Many of America’s traditional allies are appalled at the prospect, even if their leaders feel constrained not to make too much fuss and meekly pitch up at the White House to layer obsequious praise on Trump’s diplomatic sagacity instead.

The UK, Canada and the EU remain solidly in Kiev’s corner, demonstrating that position on Monday when they issued the latest iterations of shipping-related sanctions regimes directed against Russia.

Given that Britain accounts for just 2.2% of world GDP, and Canada still less, this is nothing the Kremlin cannot handle. The 27-member EU has a 15.2% slice, which is obviously weightier, but hardly decisive.
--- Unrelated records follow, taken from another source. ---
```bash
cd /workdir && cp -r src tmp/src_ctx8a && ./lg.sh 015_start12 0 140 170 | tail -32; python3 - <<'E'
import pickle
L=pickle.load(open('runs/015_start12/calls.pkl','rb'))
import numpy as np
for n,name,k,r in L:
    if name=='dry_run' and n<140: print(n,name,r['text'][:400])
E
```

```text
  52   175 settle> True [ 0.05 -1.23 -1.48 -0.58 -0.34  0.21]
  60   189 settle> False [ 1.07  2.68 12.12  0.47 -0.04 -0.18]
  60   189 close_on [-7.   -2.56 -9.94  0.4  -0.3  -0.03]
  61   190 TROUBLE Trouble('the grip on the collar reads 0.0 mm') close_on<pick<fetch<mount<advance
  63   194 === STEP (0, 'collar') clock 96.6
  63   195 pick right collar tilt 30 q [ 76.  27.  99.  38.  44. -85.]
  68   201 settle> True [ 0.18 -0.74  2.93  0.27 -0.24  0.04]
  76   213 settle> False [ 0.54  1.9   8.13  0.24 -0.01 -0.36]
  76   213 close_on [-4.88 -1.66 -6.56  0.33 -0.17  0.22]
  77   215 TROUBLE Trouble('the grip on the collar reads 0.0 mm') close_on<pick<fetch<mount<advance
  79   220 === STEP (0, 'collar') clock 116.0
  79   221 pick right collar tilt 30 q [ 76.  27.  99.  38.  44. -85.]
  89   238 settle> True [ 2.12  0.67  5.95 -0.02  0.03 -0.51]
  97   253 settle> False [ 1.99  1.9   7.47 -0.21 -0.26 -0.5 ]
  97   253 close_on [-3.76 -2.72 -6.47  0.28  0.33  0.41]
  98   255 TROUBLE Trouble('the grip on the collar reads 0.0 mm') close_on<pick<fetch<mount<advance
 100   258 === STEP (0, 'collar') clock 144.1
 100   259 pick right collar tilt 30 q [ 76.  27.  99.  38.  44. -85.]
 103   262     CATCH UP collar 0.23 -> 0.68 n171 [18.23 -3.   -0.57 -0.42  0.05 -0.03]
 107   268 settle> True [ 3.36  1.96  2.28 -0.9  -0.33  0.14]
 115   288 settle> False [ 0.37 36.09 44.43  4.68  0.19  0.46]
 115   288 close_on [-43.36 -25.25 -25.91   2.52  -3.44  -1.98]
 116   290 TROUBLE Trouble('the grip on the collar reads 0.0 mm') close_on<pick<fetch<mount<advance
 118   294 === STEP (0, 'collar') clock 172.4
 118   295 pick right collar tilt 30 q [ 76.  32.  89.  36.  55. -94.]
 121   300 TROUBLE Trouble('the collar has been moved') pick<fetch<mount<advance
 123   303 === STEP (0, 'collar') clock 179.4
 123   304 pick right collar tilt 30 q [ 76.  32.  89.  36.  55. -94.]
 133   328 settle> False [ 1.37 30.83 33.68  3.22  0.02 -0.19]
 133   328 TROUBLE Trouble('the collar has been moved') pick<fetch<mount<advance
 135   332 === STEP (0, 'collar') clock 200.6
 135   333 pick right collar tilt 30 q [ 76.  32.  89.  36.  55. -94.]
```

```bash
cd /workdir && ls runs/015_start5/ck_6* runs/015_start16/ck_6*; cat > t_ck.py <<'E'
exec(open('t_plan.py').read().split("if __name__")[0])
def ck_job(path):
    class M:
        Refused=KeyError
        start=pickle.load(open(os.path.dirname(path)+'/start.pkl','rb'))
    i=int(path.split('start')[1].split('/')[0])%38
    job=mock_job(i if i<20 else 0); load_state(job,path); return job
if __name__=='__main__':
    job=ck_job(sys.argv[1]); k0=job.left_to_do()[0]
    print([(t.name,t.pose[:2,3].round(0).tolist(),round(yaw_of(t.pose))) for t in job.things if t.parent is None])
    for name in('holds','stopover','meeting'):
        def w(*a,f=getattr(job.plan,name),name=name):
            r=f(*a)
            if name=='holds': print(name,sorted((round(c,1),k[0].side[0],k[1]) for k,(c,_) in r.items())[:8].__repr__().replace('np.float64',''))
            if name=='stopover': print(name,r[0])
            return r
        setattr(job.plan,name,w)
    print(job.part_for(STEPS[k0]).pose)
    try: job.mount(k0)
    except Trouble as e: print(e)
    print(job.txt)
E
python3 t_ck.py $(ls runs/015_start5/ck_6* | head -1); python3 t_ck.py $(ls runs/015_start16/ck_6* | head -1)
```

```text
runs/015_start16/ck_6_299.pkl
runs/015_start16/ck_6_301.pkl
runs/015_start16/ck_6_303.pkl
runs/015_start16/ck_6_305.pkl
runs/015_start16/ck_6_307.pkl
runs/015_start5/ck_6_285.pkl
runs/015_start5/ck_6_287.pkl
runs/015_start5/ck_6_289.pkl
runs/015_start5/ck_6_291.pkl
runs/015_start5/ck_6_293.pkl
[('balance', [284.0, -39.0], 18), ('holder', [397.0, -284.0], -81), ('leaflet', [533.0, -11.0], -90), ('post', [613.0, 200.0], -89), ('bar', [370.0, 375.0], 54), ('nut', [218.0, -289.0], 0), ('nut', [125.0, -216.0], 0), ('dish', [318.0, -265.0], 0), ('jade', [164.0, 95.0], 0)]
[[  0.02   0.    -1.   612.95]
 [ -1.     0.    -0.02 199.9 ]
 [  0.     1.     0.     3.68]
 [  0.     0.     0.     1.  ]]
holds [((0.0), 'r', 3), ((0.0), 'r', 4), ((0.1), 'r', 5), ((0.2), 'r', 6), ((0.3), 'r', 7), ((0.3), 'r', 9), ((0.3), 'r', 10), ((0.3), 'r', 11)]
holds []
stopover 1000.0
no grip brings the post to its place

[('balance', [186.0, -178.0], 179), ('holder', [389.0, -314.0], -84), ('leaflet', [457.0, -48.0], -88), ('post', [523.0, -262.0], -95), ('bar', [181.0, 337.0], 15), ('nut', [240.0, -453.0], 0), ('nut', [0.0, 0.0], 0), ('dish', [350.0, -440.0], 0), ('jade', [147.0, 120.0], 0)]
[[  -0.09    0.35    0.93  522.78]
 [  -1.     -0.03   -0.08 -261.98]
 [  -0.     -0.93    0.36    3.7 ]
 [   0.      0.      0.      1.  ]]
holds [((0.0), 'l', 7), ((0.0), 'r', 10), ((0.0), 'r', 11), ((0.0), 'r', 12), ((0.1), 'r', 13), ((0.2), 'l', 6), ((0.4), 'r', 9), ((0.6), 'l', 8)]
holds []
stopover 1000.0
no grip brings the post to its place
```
The cornerstone of their restrictions is an oil price cap mechanism that comes with an intrinsic design flaw. The very effort to stifle Russian crude exports without stifling Russian crude exports is logically self-defeating.

Essentially, Russia continues to sell as much oil as it wants to willing buyers, and there isn’t a damn thing London, Ottawa and Brussels can do about it, even in cahoots.

If these are “smart sanctions”, they don’t appear to be working any better than the good old fashioned stupid ones.

Yet what was once bread-and-butter business for tanker operators and marine insurers is now a source of lucre for an unregulated and dubiously insured dark fleet*.

What is noticeable is that the latest packages give up any pretence of enforcing the cap and are directed against high-risk shipping practices instead.

The declaration of intent is entirely admirable. The practicalities are something else. If you have banned ships coming to your ports, they are outwith the remit of your port state control inspectorate.

It’s all very well contacting tankers transiting the English Channel ex-Ust-Luga on marine VHF and politely enquiring in a home counties accent as to the adequacy of their insurance standing. It’s just there is no way to ascertain the truth of any reply.

Newly issued threats to punish any entity deemed to be assisting the shadow fleet will ramp up costly compliance efforts for legitimate operators to prove they are not doing so.

The hole-in-the-corner squad, which actually is doing so, will always be able to find another hole in a different corner.

Washington, meanwhile, is turning on other targets. The sanctions exemptions that allowed Chevron to continue operating in Venezuela have this week been revoked.

There is also a renewed focus on Iran, with a renewed “maximum pressure 2.0” campaign designed to eliminate Iranian crude exports altogether.

Liquified petroleum gas is also in Trump’s crosshairs, and as Lloyd’s List reported this week, there are signs of a crackdown the 100 or so LPG carriers that have been lifting billions of dollars’ worth of Iranian butane and propane.

Trump has openly flagged the prospect of easing sanctions on Russia as an incentive to reach a peace deal with Ukraine. In many instances, it would be within his gift to do so simply by appending his oversize signature to an executive order.

Our industry is facing with the unappetising scenario of seeing ships regulated by multiple — and perhaps even directly contradictory — sanctions regimes. That is a recipe for paralysis.

Heavyweight foreign affairs commentators in heavyweight publications have looked askance at recent developments in international politics, penning portentous essays with titles such as “the week that changed everything”.

Some of them even are even asking whether it is any longer meaningful to talk about “the West” in the way the term has been used since the Cold War.

That is a real question and let us not fool ourselves that shipping’s imperatives are at the forefront of political deliberations in the capitals of major powers right now.

But a coherent rulebook should not be too much for which to ask.

 

* Lloyd’s List defines a tanker as part of the dark fleet if it is aged 15 years or over, anonymously owned and/or has a corporate structure designed to obfuscate beneficial ownership discovery, solely deployed in sanctioned oil trades, and engaged in one or more of the deceptive shipping practices outlined in US State Department guidance issued in May 2020. The figures exclude tankers tracked to government-controlled shipping entities such as Russia’s Sovcomflot, or Iran’s National Iranian Tanker Co, and those already sanctioned.